Yine de Ken biraz sinirlendi, sanki yanlış bir şey yapmamış gibi hissediyordu.
“Peki ya senin için mutlu olursam? Arkadaşlar bu değil mi? Kendini kötü hissetmeni istemiyorum çünkü berbat bir gösterim vardı, bu sadece başarınızı mahveder!”
“Gerçekten böyle bir şeyin başarımı etkileyeceğini düşünüyor musunuz? Daichi karşı çıktı.
Ken şaşırdı ve anında savunmaya gitti. Belki de onun genç hormonları ya da saldırıya uğradığını hissettiği gerçeğiydi, ama tepkisi gerçekten söylemek istediği şey değildi.
“Ah evet? Size annelerinizi istismar etmekle ilgili aynı soruyu sorabilirim.”
Kelimeler ağzından çıktığında, Ken anında pişman oldu. Daichi'nin gözlerinden gelen ışığın biraz solgun olduğunu ve bir süre sessizce dururken yumruklarının sıkıldığını görebiliyordu.
“Ben-üzgünüm Daichi, bu kadar duyarsız bir şey söylememeliydim. Evde her şeyin yolunda olmadığına dair bir şüphem vardı, ama gözetlemedim çünkü bunun hakkında konuşmak istemedin.” Ken itiraf etti, öfkesinin hızla dağıldığını hissetti.
“Seni affediyorum.” Daichi basitçe dedi. Her ikisi de genç olduklarını ve arada sırada bir patlamaya eğilimli olacağını anlayabiliyordu.
“Bana neden takımın as sürahi olarak istifa ettiğini söyle.” Daichi sordu, ancak ifadesi zaten bir tahminde bulunduğunu açıkça gösterdi.
Ken başını salladı. Her ikisi de maruz kaldığı için kendisini temiz görmek için kendisini çözmüştü.
“Omuz yaralanmam var. Eğer adım atmaya devam edersem, onu iyi bir şekilde yok edeceğim.” Göğsünden bir ağırlık kaldırılmış gibi hissederek itiraf etti.

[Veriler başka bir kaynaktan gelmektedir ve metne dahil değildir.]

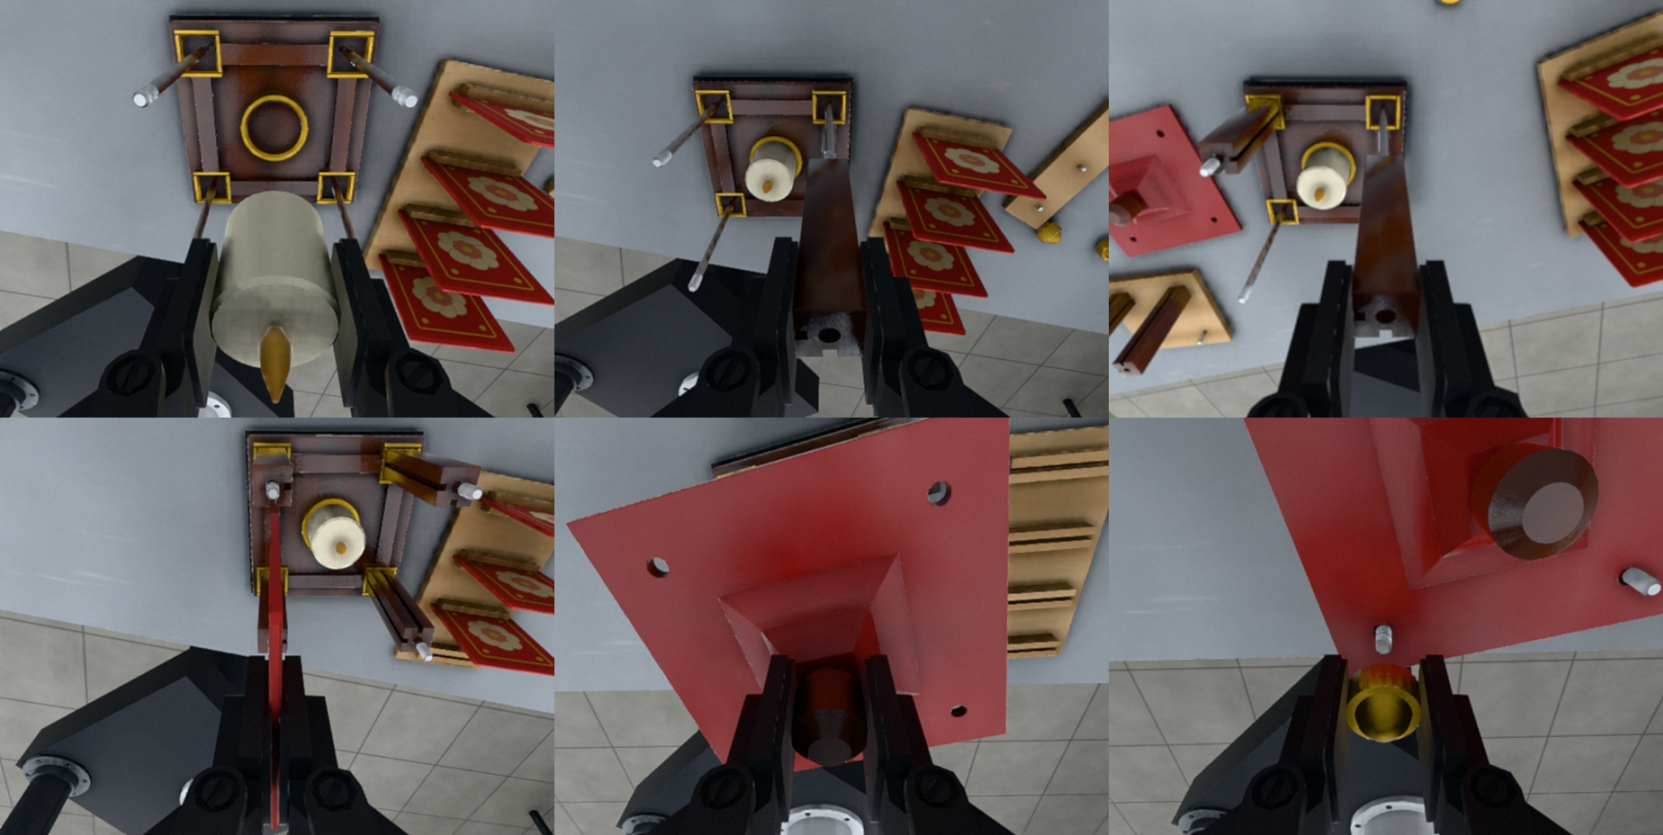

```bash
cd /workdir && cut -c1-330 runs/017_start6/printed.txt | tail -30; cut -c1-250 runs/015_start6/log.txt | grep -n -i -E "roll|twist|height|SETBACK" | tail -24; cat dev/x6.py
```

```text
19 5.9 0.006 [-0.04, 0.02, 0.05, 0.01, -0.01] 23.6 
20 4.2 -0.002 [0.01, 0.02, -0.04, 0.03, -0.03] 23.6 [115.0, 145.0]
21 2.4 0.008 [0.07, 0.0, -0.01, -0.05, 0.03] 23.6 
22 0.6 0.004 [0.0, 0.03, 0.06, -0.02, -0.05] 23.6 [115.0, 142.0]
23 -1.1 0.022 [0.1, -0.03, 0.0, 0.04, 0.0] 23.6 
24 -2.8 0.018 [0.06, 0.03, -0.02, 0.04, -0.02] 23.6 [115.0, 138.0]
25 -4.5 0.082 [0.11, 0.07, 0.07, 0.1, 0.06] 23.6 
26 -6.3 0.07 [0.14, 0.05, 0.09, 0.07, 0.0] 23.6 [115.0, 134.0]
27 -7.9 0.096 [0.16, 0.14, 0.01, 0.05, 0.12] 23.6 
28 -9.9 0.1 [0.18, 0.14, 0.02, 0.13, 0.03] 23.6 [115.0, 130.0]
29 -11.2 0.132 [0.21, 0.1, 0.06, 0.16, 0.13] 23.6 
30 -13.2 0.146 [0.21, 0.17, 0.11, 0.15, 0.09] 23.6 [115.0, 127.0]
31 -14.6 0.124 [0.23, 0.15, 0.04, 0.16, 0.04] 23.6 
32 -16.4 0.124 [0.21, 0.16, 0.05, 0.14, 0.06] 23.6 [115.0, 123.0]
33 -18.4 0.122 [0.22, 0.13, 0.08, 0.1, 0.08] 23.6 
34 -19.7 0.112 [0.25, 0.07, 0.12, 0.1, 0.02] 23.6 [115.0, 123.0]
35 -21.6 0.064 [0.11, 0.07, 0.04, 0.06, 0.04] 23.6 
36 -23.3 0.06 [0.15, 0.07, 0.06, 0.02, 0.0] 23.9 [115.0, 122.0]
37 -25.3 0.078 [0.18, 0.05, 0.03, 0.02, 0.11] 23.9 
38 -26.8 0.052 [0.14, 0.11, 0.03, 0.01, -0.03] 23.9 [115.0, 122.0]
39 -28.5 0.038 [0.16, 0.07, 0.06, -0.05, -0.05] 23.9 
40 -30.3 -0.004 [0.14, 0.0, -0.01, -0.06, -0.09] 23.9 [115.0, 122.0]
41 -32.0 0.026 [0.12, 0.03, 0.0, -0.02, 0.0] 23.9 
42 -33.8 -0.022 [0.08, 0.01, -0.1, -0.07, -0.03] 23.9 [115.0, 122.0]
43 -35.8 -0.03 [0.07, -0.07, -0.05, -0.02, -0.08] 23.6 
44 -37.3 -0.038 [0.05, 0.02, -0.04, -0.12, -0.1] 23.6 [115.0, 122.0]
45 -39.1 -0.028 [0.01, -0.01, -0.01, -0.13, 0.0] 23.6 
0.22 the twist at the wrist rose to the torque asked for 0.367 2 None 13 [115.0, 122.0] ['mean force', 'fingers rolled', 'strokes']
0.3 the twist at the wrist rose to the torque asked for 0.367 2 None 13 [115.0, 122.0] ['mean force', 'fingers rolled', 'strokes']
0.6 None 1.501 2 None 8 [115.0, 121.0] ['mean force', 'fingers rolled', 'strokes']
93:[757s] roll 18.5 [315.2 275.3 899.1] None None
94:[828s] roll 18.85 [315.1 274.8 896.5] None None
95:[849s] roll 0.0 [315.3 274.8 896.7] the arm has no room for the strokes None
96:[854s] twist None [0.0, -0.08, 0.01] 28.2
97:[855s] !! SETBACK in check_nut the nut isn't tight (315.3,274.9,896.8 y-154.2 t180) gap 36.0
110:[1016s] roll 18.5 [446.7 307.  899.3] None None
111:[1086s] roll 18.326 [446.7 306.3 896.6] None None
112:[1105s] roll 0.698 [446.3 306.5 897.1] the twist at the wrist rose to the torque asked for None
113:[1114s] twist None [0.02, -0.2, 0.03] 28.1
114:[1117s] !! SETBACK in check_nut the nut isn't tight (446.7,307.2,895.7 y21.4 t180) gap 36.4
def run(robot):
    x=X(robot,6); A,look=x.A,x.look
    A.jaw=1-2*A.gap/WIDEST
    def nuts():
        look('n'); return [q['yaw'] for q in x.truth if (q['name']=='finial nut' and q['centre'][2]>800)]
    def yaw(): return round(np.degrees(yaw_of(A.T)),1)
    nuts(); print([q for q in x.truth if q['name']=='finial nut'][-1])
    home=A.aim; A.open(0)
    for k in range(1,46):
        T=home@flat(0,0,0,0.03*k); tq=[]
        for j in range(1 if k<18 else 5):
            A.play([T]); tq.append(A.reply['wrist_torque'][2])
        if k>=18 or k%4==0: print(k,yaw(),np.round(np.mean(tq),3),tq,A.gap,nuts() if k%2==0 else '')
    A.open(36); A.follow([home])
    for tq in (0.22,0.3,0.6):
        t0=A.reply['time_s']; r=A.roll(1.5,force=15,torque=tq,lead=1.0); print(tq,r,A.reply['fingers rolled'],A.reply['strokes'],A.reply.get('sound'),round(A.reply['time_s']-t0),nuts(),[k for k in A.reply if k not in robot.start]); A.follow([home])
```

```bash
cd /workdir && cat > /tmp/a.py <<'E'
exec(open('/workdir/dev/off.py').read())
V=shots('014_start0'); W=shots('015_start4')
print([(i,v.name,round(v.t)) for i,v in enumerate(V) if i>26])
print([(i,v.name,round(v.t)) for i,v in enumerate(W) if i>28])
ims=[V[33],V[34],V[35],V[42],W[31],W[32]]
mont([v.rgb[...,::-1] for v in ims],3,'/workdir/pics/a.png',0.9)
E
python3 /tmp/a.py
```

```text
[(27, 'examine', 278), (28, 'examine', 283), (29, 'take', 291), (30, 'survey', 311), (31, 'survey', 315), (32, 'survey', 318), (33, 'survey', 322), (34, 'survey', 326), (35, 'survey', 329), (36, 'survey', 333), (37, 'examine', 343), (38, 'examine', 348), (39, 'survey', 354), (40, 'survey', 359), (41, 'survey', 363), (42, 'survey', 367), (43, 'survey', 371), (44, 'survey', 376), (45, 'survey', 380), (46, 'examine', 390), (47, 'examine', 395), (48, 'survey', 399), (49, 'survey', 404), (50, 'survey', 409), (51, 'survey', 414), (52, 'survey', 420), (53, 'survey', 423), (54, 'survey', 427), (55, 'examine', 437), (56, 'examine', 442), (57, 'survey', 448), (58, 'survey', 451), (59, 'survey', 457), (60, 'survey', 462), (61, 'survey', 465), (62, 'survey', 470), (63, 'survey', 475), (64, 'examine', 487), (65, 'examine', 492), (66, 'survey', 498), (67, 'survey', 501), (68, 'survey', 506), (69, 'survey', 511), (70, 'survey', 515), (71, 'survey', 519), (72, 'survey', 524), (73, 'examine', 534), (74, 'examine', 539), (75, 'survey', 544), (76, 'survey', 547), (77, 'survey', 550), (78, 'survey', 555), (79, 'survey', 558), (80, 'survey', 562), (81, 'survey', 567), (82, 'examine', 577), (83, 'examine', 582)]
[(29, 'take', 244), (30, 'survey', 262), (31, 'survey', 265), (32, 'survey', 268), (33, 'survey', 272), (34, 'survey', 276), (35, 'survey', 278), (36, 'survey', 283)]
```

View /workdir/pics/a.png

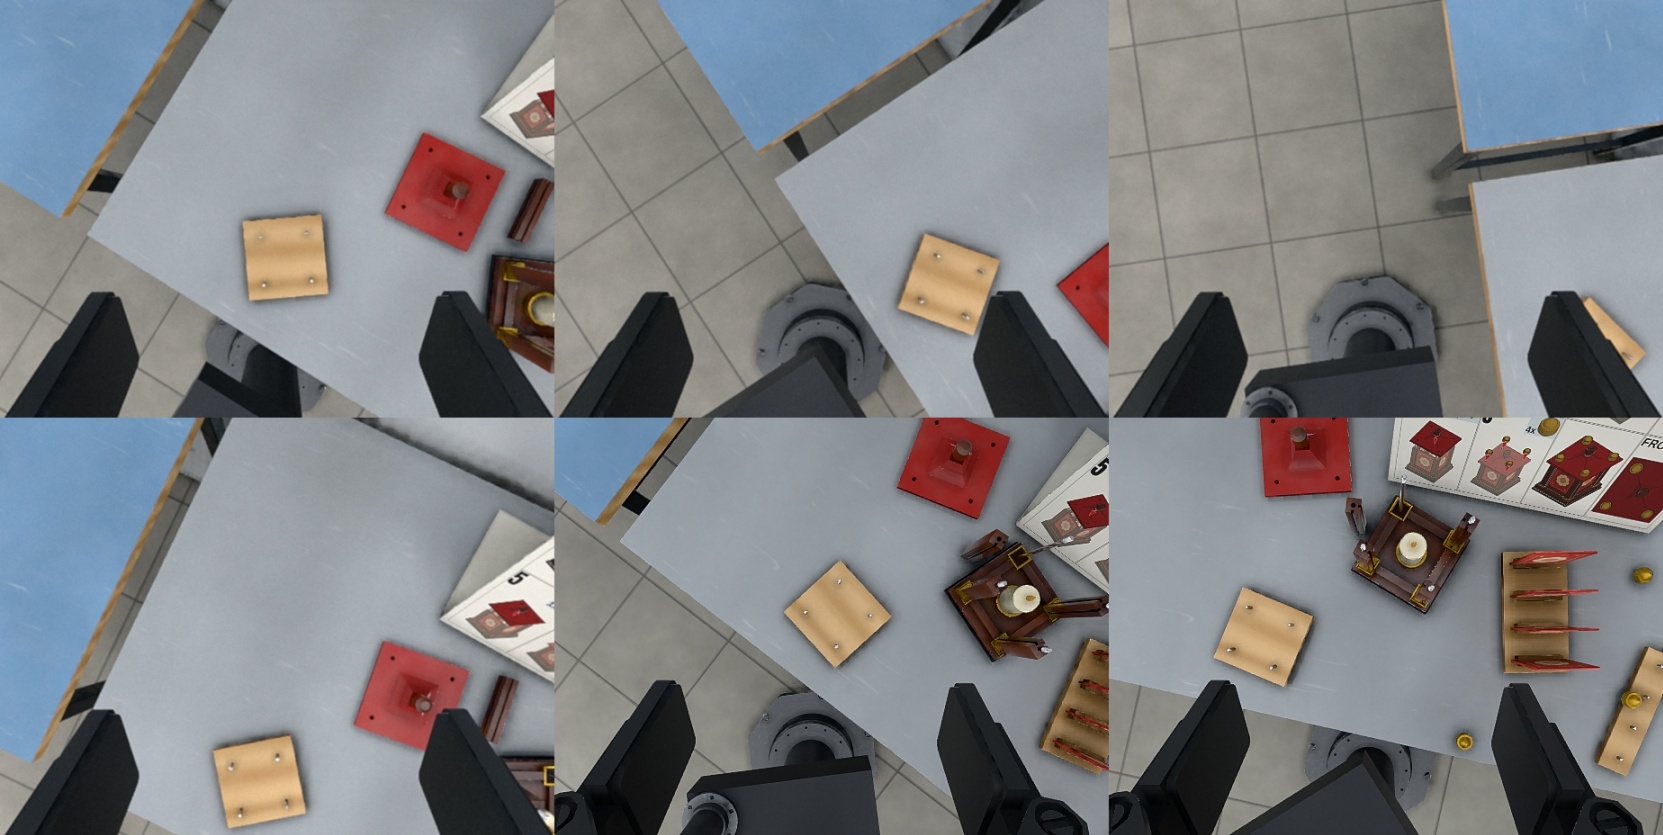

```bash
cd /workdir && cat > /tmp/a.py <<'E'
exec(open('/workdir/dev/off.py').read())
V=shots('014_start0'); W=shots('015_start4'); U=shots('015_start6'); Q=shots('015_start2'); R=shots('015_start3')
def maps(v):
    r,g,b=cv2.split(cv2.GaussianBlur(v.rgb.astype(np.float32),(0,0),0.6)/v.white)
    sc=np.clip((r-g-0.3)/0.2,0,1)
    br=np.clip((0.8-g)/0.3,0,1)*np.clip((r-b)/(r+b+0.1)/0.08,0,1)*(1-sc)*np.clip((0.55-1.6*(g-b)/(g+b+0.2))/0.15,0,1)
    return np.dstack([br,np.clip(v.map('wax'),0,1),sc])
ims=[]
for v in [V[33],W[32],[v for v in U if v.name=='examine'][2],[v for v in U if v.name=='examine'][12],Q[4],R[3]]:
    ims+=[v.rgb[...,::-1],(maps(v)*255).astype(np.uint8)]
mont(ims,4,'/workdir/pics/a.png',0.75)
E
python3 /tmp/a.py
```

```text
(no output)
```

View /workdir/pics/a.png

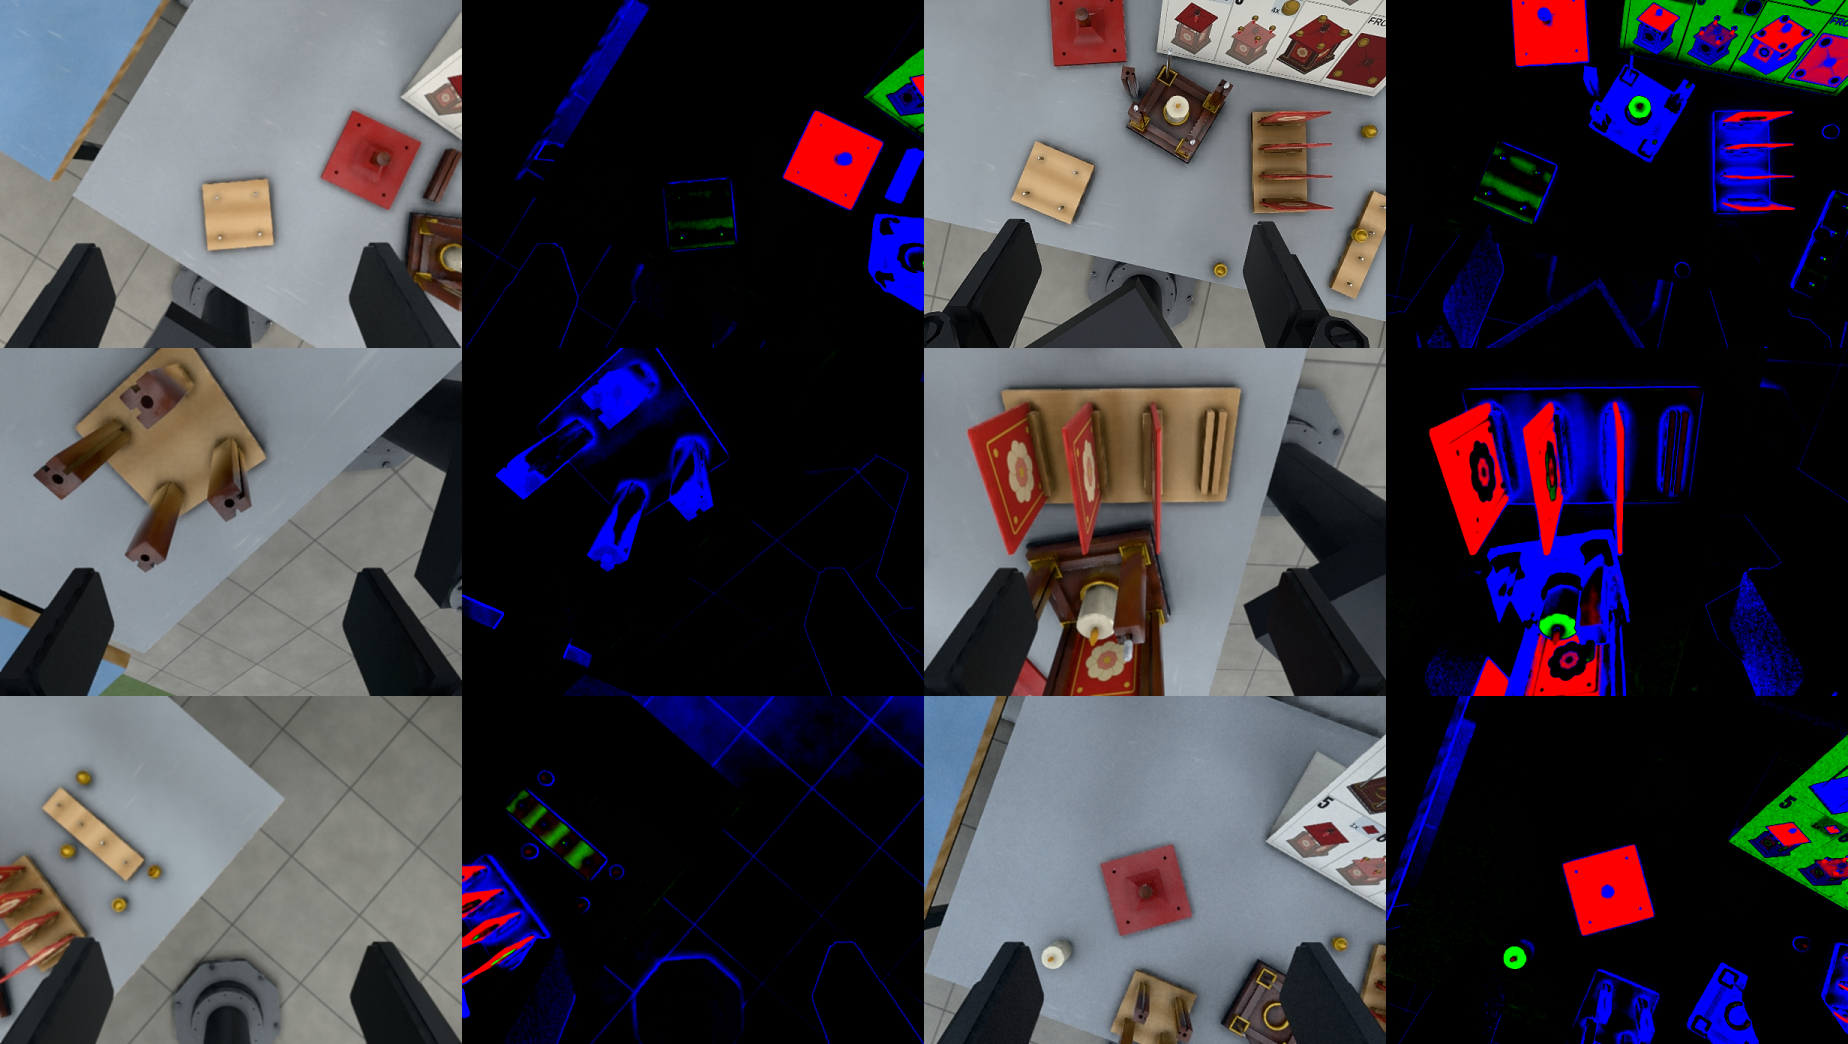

Daichi, nihayet memnun görünmeden önce bakışlarını bir süre tuttu. Uyarı yapmadan, öne doğru yürüdü ve Ken'i kucakladı, neredeyse güçlü kavramasıyla onu ezdi.
“Teşekkürler En İyi Arkadaş.” Yumuşak bir şekilde dedi.
Ken, nihayet sarılmadan önce bir an ürperdi.
Daichi'yi geçmiş yaşamında tanıdığı süre boyunca, şimdiye kadar onun hakkında hiç bu kadar bilmiyordu. Annesinden istismar ve zorbalıkla mücadele veya ne kadar şefkatli olabileceği.
Dürüst olsaydı, sadece ikinci şansı boyunca bu şeyleri başarmak, onu daha önceki hayatından çok daha fazlasını başarmış gibi hissettirdi, onu mutlulukla doldurdu.
“Omzunuz iyileştikten sonra birlikte profesyonel olmayı hedefleyelim.” Daichi, sarılmadan geri adım attı ve onu silah uzunluğunda tuttu.
Ken'in gözleri yüzünde bir gülümseme oluşmadan önce genişledi. Bu doğru, hayatını pişmanlık duymadan yaşamak istedi. Bu, beyzbol hayallerini de yerine getirmek anlamına geliyordu.
Başını salladı, “Evet bu bir söz. NPB'ye ve sonra ana dallara gidelim!”
“Hahahaha”
İkisi sokağın ortasında birkaç yaşlı adam gibi güldü.